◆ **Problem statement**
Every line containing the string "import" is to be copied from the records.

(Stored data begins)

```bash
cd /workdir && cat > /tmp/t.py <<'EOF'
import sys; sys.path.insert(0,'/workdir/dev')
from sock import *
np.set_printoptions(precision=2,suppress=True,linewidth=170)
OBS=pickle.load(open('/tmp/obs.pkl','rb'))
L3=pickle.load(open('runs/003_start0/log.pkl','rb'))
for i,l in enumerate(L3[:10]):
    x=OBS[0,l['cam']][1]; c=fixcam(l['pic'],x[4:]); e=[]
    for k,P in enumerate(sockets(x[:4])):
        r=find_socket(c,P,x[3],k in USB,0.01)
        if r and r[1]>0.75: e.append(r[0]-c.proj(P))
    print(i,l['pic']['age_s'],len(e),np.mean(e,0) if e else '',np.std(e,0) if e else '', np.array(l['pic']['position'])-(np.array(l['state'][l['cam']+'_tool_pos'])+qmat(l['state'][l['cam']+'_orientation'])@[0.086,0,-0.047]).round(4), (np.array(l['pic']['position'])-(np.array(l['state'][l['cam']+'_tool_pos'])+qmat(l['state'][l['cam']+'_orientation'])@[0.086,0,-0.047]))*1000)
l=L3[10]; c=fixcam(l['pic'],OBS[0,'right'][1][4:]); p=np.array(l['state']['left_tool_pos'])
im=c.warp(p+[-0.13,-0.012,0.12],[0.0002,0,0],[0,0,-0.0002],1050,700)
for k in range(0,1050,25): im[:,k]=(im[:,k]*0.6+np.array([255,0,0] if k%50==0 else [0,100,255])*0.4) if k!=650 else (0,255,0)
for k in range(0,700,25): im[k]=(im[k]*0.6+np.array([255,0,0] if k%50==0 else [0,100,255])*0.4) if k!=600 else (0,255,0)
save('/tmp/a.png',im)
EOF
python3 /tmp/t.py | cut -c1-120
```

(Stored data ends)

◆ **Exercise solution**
import sys; sys.path.insert(0,'/workdir/dev')
from sock import *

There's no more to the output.